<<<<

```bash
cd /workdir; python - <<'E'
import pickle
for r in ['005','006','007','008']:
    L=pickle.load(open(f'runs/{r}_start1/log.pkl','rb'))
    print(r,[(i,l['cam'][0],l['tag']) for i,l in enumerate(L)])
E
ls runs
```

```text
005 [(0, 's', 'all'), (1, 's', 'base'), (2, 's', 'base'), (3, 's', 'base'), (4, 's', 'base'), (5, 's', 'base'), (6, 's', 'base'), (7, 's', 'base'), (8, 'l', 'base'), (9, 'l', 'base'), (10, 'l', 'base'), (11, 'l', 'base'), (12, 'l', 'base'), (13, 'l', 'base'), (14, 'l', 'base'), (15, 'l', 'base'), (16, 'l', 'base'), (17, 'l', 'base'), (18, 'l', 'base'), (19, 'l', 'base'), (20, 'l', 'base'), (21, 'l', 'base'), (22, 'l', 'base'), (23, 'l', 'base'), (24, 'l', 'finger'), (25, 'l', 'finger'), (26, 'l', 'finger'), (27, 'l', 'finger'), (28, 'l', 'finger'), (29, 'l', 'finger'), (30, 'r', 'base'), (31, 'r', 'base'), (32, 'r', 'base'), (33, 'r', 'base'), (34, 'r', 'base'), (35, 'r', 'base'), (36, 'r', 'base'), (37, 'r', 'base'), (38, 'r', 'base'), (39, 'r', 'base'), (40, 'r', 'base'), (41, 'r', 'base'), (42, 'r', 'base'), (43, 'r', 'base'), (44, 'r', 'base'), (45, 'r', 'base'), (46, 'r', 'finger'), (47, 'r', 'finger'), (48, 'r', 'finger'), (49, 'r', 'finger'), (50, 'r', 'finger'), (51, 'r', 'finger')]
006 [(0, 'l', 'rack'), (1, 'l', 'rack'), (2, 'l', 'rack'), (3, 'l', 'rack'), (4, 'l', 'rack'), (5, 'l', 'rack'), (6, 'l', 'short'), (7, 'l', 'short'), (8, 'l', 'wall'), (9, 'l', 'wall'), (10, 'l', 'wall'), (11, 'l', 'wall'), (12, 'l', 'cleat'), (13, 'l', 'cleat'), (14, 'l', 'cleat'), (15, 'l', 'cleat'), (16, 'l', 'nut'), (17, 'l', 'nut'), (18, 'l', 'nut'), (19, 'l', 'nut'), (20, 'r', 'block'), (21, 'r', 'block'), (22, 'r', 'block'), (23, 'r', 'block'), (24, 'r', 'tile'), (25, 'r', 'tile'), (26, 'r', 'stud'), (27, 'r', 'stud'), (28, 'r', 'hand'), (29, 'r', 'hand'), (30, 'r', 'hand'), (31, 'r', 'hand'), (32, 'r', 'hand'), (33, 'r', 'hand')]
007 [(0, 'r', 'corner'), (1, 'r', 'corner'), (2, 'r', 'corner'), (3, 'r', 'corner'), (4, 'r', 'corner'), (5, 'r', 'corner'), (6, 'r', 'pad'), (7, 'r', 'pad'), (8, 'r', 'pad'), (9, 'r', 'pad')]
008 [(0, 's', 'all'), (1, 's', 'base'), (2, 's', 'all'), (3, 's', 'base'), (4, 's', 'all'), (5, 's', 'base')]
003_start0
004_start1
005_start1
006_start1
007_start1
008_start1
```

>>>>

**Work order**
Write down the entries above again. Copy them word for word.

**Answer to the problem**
```bash
cd /workdir; python - <<'E'
import pickle
for r in ['005','006','007','008']:
    L=pickle.load(open(f'runs/{r}_start1/log.pkl','rb'))
    print(r,[(i,l['cam'][0],l['tag']) for i,l in enumerate(L)])
E
ls runs
```

```text
005 [(0, 's', 'all'), (1, 's', 'base'), (2, 's', 'base'), (3, 's', 'base'), (4, 's', 'base'), (5, 's', 'base'), (6, 's', 'base'), (7, 's', 'base'), (8, 'l', 'base'), (9, 'l', 'base'), (10, 'l', 'base'), (11, 'l', 'base'), (12, 'l', 'base'), (13, 'l', 'base'), (14, 'l', 'base'), (15, 'l', 'base'), (16, 'l', 'base'), (17, 'l', 'base'), (18, 'l', 'base'), (19, 'l', 'base'), (20, 'l', 'base'), (21, 'l', 'base'), (22, 'l', 'base'), (23, 'l', 'base'), (24, 'l', 'finger'), (25, 'l', 'finger'), (26, 'l', 'finger'), (27, 'l', 'finger'), (28, 'l', 'finger'), (29, 'l', 'finger'), (30, 'r', 'base'), (31, 'r', 'base'), (32, 'r', 'base'), (33, 'r', 'base'), (34, 'r', 'base'), (35, 'r', 'base'), (36, 'r', 'base'), (37, 'r', 'base'), (38, 'r', 'base'), (39, 'r', 'base'), (40, 'r', 'base'), (41, 'r', 'base'), (42, 'r', 'base'), (43, 'r', 'base'), (44, 'r', 'base'), (45, 'r', 'base'), (46, 'r', 'finger'), (47, 'r', 'finger'), (48, 'r', 'finger'), (49, 'r', 'finger'), (50, 'r', 'finger'), (51, 'r', 'finger')]
006 [(0, 'l', 'rack'), (1, 'l', 'rack'), (2, 'l', 'rack'), (3, 'l', 'rack'), (4, 'l', 'rack'), (5, 'l', 'rack'), (6, 'l', 'short'), (7, 'l', 'short'), (8, 'l', 'wall'), (9, 'l', 'wall'), (10, 'l', 'wall'), (11, 'l', 'wall'), (12, 'l', 'cleat'), (13, 'l', 'cleat'), (14, 'l', 'cleat'), (15, 'l', 'cleat'), (16, 'l', 'nut'), (17, 'l', 'nut'), (18, 'l', 'nut'), (19, 'l', 'nut'), (20, 'r', 'block'), (21, 'r', 'block'), (22, 'r', 'block'), (23, 'r', 'block'), (24, 'r', 'tile'), (25, 'r', 'tile'), (26, 'r', 'stud'), (27, 'r', 'stud'), (28, 'r', 'hand'), (29, 'r', 'hand'), (30, 'r', 'hand'), (31, 'r', 'hand'), (32, 'r', 'hand'), (33, 'r', 'hand')]
007 [(0, 'r', 'corner'), (1, 'r', 'corner'), (2, 'r', 'corner'), (3, 'r', 'corner'), (4, 'r', 'corner'), (5, 'r', 'corner'), (6, 'r', 'pad'), (7, 'r', 'pad'), (8, 'r', 'pad'), (9, 'r', 'pad')]
008 [(0, 's', 'all'), (1, 's', 'base'), (2, 's', 'all'), (3, 's', 'base'), (4, 's', 'all'), (5, 's', 'base')]
003_start0
004_start1
005_start1
006_start1
007_start1
008_start1
```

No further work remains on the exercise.